ProfitInc and Forosuka had actual awareness that they were never to open the Everlasting valve without the product feed from the fluid bed reactor open and flowing. The documentation clearly shows that if the product feed is lost or shut off, the feeder must be stopped to prevent the level of product from dropping below the top of the exchanger plates. On March 3, 1999, to the contrary, the product feed from the reactor was intentionally shut off by ProfitInc employees, the Everlasting valve was opened, and the feeder was running. This circumstance coupled with the lack of product in the cooler and the rat-hole effect allowed the process gases to escape, thus causing the conflagration. It was clearly explained in the Danniko documentation to Forosuka that this situation was to be avoided. ProfitInc knew this, yet proceeded on March 3, 1999, to create this malicious situation.

Thus, proper acknowledgment of either of the three hazard indicators would have signaled a ProfitInc employee that the weigh belt conveyor (feeder) should have been stopped pending resolution of the problem. Clearly, it was within Forosuka and ProfitInc's knowledge that if the process gases interacted with the open air of the pit, combustion could occur, thus severely injuring or killing those in the pit.

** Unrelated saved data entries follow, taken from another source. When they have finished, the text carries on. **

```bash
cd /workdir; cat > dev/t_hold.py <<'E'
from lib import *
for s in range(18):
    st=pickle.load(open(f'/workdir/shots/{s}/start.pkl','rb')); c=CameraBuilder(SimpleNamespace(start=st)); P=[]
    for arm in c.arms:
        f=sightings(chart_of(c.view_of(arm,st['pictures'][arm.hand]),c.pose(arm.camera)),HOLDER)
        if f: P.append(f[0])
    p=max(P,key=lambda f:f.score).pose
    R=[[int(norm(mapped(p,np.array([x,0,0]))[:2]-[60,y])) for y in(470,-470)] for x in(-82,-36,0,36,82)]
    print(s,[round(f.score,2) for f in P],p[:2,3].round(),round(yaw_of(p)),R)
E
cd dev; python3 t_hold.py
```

In our opinion, these factors raise a fact issue for the jury as to whether the failure of Forosuka and ProfitInc to apply the knowledge which they had to protect Hunter and others from extreme risk of harm constitutes malice.

X. CONCLUSION

As should be clear from the information which we are providing and which we will supplement in the videotape which we are preparing for the mediation, we are taking an open disclosure policy in order to provide everyone sufficient information for evaluation of the case. It is our opinion from our knowledge of the facts surrounding liability.

Harry and Charlott Hunter have expressed two points to us as their attorneys which we are free to share with you. First, they would like to settle this case in order to get on with rebuilding their lives. Secondly, they have suffered extensively and will continue to suffer extensively as a result of the negligence of the Forosukas and they expect to be fully compensated for their unnecessary suffering. Therefore, we are instructed by our clients to make every reasonable effort to settle this case for its full settlement value but if the case cannot be settled at this mediation, we are instructed to withdraw from settlement negotiations and proceed to trial at the earliest possible setting.

If further information which is under our control is needed to help in the evaluation of the case, please notify us immediately and we will attempt to obtain it for you.